Join us in this exclusive session with Dr Ruchika Jindal, Senior Consultant Endodontist to learn more about the Stresses that the endodontically treated tooth needs to be restored back to form, function and aesthetics and updates on contemporary adhesive techniques.

Ringkasan

  • Pre-endodontic evaluation is crucial, focusing on restorability, occlusal contacts, periodontal health, biological width, and crown-to-root ratio. This assessment determines the feasibility and requirements for restoration after root canal treatment.
  • Case selection involves a holistic approach, considering the strategic position and functionality of the tooth, presence of cracks or fractures, patient's medical condition (especially bisphosphonate therapy), and the nature of any peri-apical lesions. Economic and time constraints also play a significant role in treatment planning.
  • Post-endodontic restoration is vital, increasing the success rate by approximately 10%. It prevents contamination, retains core buildup, reinforces root structure, prevents fractures, establishes good occlusion, and provides a marginal seal to prevent microleakage.
  • Restoration types range from temporary orifice barriers (zinc oxide-based materials like Cavit or IRM) to permanent restorations, including amalgam or composite core buildups. Temporary restorations offer immediate protection and sealing.
  • Posts are categorized as cast posts and cores (custom-made) or prefabricated posts (fiber posts). They can also be classified as active (for shorter roots) or passive. Passive, tapered posts are generally recommended. Proper post placement timing, length (two-thirds of root length or 5-7mm of apical GP), diameter (one-third of root), and ferrule (360-degree collar) are key for success.
  • Fiber posts offer advantages by mimicking dentin's flexibility, reducing stress on the tooth structure. Crowns, both provisional (custom-fabricated or preformed) and permanent (metal, zirconia, EMAX), are crucial for cuspal coverage, especially in molars.

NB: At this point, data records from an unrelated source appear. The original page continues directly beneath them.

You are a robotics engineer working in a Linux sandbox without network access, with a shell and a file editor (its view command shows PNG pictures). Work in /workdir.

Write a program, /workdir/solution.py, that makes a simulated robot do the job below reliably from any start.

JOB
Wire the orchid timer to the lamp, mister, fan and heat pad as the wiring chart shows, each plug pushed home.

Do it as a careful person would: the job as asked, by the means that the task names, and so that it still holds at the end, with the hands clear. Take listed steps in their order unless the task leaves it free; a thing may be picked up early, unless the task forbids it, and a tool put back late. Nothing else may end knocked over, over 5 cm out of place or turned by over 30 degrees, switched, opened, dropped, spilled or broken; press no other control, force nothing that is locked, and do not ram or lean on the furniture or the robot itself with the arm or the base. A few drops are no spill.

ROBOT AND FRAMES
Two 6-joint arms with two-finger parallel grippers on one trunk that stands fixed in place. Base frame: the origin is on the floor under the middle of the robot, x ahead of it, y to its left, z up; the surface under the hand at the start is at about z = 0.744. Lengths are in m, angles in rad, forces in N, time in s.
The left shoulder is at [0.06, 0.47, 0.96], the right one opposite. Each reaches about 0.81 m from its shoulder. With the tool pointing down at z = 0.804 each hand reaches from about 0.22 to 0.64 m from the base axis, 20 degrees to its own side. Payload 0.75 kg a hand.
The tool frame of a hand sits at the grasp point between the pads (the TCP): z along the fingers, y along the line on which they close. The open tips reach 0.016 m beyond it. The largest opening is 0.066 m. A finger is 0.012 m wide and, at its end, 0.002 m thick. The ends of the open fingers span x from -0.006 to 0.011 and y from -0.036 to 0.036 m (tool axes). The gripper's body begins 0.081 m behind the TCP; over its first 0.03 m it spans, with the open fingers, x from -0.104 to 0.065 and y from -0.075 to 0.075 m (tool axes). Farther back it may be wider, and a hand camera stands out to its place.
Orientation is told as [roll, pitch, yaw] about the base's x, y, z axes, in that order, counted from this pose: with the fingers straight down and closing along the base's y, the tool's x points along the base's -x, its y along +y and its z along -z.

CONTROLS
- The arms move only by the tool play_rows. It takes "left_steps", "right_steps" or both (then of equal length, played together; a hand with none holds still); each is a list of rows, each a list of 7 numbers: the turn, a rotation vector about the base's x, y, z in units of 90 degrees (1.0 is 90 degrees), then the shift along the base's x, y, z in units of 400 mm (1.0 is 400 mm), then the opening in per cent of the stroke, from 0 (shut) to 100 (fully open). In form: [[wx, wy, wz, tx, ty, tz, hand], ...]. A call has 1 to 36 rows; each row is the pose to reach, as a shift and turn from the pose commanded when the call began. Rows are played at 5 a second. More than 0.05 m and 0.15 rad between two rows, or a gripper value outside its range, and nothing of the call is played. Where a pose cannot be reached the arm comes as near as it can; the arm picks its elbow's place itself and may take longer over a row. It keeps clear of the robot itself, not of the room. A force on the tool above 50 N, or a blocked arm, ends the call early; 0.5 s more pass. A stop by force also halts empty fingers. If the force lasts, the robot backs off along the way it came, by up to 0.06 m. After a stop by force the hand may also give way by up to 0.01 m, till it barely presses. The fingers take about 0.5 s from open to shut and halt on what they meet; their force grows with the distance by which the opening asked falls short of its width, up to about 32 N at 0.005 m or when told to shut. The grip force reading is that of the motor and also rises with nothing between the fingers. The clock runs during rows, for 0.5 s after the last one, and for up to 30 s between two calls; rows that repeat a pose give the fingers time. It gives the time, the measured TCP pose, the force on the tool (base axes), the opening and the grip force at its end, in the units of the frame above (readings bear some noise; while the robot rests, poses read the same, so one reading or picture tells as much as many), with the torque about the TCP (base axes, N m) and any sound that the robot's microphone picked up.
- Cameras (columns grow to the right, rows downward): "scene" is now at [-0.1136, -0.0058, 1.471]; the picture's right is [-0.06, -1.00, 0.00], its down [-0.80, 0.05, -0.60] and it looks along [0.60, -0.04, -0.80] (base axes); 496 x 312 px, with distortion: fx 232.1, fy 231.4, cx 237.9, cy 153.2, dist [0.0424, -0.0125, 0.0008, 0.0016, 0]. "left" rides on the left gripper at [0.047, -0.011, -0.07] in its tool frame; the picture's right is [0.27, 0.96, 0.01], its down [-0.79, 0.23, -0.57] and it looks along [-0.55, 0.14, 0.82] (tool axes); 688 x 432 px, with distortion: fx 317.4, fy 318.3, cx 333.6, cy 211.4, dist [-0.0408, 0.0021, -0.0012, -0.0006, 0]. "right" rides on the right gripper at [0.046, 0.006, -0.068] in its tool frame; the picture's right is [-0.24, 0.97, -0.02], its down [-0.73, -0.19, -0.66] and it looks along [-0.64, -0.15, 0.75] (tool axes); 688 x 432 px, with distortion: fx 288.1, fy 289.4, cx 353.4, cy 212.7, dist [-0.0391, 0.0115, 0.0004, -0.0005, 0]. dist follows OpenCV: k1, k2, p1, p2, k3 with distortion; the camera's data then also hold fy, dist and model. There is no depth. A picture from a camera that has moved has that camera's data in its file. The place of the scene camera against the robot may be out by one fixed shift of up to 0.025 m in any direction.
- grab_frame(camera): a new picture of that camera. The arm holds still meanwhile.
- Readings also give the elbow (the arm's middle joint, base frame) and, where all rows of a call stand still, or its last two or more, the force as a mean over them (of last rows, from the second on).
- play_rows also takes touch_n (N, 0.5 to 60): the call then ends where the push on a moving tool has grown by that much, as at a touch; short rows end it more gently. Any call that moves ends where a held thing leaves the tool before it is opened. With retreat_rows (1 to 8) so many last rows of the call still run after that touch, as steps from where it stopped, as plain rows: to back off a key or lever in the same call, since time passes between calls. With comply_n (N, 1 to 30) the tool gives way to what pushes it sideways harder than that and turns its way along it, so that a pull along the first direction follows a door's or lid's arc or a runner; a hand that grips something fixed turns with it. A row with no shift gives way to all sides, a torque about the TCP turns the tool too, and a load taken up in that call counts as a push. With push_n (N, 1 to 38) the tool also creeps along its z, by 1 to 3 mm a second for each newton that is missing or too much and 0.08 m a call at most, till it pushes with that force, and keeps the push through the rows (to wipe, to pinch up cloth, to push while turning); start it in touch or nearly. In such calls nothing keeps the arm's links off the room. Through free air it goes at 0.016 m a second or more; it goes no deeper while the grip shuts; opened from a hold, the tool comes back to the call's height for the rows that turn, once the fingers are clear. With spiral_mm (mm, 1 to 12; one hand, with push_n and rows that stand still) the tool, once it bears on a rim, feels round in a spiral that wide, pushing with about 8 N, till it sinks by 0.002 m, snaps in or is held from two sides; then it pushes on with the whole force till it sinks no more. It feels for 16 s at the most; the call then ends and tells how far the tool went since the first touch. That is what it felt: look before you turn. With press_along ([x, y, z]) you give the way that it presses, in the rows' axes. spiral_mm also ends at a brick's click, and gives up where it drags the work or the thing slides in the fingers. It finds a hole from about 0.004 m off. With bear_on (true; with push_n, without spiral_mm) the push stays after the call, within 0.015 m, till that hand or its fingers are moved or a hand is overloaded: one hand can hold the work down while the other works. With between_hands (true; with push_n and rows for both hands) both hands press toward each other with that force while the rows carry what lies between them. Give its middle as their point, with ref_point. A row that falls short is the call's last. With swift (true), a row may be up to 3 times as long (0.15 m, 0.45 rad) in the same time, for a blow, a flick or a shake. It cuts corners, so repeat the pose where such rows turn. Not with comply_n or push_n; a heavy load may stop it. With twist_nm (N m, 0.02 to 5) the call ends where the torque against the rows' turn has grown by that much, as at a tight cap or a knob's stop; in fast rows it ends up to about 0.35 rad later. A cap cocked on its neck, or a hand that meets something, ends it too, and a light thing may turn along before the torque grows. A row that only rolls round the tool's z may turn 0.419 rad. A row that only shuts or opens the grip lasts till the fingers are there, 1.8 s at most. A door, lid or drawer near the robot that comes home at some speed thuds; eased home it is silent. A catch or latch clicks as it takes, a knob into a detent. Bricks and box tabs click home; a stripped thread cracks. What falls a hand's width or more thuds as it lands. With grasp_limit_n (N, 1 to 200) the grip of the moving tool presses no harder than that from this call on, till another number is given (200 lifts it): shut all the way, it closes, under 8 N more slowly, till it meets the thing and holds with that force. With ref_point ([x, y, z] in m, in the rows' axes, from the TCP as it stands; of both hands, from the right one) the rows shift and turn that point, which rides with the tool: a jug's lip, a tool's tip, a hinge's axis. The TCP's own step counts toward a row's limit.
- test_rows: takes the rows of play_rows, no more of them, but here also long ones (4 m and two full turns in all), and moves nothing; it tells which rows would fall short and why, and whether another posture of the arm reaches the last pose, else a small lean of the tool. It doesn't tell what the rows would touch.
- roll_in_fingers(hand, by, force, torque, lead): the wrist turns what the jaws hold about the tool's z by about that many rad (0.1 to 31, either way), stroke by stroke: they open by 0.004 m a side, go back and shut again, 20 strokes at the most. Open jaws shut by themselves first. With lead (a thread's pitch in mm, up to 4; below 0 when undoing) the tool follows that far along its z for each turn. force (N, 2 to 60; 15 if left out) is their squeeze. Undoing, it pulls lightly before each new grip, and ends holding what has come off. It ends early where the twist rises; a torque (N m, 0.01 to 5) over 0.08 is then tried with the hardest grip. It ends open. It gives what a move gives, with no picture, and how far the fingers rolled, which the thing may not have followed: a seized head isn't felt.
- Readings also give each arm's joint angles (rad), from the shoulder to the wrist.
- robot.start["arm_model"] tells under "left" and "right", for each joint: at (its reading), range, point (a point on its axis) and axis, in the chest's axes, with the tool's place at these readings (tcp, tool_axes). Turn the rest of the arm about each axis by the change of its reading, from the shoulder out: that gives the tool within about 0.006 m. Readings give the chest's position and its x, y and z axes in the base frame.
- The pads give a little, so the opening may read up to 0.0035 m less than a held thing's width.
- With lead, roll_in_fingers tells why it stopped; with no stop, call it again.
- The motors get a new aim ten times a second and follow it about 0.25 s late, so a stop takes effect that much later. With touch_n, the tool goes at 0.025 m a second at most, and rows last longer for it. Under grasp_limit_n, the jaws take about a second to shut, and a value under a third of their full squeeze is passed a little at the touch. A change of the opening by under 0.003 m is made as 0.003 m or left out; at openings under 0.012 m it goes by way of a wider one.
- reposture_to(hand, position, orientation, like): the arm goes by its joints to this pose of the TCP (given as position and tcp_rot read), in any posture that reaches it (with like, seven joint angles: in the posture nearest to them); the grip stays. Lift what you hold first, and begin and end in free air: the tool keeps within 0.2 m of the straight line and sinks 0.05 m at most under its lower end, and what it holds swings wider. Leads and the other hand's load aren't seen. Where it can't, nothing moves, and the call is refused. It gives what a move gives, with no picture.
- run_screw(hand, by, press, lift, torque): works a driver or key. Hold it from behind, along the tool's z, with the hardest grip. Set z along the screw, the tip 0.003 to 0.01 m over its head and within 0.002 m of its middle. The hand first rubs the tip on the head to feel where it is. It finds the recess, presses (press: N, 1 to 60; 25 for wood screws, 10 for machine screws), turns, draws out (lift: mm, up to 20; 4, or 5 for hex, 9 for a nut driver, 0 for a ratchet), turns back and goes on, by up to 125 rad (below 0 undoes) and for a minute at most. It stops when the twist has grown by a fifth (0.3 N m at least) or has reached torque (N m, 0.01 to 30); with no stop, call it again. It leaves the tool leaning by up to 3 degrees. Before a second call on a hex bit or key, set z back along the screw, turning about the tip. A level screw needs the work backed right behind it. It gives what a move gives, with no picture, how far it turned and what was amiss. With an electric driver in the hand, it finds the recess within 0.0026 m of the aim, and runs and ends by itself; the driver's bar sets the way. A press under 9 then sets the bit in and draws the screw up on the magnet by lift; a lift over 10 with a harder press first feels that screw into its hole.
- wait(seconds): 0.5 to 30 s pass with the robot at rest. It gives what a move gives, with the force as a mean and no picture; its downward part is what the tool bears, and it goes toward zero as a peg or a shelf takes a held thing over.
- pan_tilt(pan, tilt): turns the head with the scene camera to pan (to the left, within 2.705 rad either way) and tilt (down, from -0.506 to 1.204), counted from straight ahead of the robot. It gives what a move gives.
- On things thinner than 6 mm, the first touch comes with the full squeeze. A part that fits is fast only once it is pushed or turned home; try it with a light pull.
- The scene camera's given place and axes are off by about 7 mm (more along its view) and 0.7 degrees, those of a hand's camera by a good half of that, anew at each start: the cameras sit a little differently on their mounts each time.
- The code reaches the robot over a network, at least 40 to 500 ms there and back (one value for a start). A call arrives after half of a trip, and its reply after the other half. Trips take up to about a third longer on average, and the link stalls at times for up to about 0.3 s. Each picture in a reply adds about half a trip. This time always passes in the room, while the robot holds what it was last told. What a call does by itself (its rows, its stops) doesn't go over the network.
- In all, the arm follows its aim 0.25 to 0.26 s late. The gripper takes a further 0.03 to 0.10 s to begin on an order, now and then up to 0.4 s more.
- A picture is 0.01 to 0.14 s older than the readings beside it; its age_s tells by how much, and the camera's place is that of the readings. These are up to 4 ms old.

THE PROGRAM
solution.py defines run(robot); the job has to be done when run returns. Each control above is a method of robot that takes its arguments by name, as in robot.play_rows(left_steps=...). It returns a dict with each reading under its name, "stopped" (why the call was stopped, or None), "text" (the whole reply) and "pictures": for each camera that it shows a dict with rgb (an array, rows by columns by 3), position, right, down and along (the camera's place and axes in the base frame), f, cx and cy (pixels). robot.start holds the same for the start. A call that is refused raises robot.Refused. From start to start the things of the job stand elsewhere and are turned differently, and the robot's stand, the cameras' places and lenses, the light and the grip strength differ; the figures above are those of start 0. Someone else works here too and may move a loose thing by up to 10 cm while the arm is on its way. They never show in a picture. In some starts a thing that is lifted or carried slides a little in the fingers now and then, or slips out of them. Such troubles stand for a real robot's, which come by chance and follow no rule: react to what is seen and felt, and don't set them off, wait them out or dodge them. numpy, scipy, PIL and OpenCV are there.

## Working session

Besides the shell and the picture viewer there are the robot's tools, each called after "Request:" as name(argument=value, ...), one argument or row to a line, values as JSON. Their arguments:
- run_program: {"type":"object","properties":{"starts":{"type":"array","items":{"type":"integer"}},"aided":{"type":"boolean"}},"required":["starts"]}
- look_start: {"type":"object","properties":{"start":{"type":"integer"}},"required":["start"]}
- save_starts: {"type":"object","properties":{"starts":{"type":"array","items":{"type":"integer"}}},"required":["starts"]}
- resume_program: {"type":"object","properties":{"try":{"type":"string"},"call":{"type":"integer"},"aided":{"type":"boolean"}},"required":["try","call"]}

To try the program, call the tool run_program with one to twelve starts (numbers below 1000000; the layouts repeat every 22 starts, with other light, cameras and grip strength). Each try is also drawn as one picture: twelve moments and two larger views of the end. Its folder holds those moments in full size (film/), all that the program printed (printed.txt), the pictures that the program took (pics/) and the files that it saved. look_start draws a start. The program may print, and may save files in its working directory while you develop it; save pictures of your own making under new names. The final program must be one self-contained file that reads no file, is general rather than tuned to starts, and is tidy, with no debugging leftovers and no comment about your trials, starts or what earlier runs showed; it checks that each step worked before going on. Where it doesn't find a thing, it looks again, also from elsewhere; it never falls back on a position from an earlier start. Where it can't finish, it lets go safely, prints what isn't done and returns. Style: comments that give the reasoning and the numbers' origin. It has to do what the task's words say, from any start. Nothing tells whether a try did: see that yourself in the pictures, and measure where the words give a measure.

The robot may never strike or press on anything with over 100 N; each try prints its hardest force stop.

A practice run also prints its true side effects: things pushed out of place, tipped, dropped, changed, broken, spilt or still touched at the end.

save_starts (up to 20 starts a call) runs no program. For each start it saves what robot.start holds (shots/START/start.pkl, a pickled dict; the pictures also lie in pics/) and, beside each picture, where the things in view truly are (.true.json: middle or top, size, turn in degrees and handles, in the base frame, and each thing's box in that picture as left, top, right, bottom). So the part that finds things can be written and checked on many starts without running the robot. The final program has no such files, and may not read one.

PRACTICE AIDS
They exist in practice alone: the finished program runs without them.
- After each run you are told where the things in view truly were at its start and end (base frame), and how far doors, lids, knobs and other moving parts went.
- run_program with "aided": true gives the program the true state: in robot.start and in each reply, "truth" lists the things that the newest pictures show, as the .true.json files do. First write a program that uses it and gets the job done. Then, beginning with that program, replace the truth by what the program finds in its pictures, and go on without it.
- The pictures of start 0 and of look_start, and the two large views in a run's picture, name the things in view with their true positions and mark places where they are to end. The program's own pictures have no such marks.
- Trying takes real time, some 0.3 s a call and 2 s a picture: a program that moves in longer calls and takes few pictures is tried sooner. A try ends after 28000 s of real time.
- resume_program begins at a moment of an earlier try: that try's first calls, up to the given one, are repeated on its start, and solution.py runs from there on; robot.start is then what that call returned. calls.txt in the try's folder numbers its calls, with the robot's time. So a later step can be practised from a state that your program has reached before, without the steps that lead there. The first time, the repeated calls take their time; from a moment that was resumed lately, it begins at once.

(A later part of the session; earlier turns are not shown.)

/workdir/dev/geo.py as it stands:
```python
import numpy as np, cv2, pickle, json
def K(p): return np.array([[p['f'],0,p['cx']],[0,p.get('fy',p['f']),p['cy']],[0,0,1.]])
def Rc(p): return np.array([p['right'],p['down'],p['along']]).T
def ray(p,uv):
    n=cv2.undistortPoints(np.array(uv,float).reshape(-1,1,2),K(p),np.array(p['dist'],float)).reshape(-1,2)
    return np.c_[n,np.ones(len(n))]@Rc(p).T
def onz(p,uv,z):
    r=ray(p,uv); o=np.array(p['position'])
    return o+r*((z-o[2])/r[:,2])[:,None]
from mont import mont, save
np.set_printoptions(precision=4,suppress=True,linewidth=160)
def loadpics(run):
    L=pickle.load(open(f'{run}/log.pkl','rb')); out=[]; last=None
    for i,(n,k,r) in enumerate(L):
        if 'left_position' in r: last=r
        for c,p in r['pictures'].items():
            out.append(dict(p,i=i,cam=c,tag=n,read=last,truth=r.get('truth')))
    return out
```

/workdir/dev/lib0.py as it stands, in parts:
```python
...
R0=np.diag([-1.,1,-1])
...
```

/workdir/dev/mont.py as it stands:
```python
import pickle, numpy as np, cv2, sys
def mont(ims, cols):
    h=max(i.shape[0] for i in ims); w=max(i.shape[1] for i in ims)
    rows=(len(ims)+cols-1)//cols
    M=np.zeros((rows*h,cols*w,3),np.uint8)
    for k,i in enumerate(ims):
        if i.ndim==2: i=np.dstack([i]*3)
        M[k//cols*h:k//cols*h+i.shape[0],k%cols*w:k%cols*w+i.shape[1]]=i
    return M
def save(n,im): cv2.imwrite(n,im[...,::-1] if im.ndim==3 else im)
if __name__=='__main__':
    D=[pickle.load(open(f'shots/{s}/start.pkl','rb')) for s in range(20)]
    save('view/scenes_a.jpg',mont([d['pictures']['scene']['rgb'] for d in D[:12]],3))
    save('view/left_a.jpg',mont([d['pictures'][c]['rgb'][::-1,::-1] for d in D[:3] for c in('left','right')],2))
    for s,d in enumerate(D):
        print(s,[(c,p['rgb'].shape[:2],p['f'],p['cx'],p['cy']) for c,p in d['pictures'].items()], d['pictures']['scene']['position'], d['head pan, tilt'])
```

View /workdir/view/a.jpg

  • Endocrowns, which integrate coronal restoration with an apical extension into the pulp space, can be a simpler and more fracture-resistant alternative to traditional post and core crowns. Tooth preparation for crowns involves specific reductions on facial, occlusal, incisal, and lingual/palatal surfaces, with varying margin types.
  • Clinical cases demonstrate composite restorations, fiber post placements, and core buildups with crowns. Success hinges on factors controlled by both the clinician (sealing the canal, preventing microleakage, reinforcing tooth structure) and the patient (cooperation, maintaining systemic health, and practicing good oral hygiene).